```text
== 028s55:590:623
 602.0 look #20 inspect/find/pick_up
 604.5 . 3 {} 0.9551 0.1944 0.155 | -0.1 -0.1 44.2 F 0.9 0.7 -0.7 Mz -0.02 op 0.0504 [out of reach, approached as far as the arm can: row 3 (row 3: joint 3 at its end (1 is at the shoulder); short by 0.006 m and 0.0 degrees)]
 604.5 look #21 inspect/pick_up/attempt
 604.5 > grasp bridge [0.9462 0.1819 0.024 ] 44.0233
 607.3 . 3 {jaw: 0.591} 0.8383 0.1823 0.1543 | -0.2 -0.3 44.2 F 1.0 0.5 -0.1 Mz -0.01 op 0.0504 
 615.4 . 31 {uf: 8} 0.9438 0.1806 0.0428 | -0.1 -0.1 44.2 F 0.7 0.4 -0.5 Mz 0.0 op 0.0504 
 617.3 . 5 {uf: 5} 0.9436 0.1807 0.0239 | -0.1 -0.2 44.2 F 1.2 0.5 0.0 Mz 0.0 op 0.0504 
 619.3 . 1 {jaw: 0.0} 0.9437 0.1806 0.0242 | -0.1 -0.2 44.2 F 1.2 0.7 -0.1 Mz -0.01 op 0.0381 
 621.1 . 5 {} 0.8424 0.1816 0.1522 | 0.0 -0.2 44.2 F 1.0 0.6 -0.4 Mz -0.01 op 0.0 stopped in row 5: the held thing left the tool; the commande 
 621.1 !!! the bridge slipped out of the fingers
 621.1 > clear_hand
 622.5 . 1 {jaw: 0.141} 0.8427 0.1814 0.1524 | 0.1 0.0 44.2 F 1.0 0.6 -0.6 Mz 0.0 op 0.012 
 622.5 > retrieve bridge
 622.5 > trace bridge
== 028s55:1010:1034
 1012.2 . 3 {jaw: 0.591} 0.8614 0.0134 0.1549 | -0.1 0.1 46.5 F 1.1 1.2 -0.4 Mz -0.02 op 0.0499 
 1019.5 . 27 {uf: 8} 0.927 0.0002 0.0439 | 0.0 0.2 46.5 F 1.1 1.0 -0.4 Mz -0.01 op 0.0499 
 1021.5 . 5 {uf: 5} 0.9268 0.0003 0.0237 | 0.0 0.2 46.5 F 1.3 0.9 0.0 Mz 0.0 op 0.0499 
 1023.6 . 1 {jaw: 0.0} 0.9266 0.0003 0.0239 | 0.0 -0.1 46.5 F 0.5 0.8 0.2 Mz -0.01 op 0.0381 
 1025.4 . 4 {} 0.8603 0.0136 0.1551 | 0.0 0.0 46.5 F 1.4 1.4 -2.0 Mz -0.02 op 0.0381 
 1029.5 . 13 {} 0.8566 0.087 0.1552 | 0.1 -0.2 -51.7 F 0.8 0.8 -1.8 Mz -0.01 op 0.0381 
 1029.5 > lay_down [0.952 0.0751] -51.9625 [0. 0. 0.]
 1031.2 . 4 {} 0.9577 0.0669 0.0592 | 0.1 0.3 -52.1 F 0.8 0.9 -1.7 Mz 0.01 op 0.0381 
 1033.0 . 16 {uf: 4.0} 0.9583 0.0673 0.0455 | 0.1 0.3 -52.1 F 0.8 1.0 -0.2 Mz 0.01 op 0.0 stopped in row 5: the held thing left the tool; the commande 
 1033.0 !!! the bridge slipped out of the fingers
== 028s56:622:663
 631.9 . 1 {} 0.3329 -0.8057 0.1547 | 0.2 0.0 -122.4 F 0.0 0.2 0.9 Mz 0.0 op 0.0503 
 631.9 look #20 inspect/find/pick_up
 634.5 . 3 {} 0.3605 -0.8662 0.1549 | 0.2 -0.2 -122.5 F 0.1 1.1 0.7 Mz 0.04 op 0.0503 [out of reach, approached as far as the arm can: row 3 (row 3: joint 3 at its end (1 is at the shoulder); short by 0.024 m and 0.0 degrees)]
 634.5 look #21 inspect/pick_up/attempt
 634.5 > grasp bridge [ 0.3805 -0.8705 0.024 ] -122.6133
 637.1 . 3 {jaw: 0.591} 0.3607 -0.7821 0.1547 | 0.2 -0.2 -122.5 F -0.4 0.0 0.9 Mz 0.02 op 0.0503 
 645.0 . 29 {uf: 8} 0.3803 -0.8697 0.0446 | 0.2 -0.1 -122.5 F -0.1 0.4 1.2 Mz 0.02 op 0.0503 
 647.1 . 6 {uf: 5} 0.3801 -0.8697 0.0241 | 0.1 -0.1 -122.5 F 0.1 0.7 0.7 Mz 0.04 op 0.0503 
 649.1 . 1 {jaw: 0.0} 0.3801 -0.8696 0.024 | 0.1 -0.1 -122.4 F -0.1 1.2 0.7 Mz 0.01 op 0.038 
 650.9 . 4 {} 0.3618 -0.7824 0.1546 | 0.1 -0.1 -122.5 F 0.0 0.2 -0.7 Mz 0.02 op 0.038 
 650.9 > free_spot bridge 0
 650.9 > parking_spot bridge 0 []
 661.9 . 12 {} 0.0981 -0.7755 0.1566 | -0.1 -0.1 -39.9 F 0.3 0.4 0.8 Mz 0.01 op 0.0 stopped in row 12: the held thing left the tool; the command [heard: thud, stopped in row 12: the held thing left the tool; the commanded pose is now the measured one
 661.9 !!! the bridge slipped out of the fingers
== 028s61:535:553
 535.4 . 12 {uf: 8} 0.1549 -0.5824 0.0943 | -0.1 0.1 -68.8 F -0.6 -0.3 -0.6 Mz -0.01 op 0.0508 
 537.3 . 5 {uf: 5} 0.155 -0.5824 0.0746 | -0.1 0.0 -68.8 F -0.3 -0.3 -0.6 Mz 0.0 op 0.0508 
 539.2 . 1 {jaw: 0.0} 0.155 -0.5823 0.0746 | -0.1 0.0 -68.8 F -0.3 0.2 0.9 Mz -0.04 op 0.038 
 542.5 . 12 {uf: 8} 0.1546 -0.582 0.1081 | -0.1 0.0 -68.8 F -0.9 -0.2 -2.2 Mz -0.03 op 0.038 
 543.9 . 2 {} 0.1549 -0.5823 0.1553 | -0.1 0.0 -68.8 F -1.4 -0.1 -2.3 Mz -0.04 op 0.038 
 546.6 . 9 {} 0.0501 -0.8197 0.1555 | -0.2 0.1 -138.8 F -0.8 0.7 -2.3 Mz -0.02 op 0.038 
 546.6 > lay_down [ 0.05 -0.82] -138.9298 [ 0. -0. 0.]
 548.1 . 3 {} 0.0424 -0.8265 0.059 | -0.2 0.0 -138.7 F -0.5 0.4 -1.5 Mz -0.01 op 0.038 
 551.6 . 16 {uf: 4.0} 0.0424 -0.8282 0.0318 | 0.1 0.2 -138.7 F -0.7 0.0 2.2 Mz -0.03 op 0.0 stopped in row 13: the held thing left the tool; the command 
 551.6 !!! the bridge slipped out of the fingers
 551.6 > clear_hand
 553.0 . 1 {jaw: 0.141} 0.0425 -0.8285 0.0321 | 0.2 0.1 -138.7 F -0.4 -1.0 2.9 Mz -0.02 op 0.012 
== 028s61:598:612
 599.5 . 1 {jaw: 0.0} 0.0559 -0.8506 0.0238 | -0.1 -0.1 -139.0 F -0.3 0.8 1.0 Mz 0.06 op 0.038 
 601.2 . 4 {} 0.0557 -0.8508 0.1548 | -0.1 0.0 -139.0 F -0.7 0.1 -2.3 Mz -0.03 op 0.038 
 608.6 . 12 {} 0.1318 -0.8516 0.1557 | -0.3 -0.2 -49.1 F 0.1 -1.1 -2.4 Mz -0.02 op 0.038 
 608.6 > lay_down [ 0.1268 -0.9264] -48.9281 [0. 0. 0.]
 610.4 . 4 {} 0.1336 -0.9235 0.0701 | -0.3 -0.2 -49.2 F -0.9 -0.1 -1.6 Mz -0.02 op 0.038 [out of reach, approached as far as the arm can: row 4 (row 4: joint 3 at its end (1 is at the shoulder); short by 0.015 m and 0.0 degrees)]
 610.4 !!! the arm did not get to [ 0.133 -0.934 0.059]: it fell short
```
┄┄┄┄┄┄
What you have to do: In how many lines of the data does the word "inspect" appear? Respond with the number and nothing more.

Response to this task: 4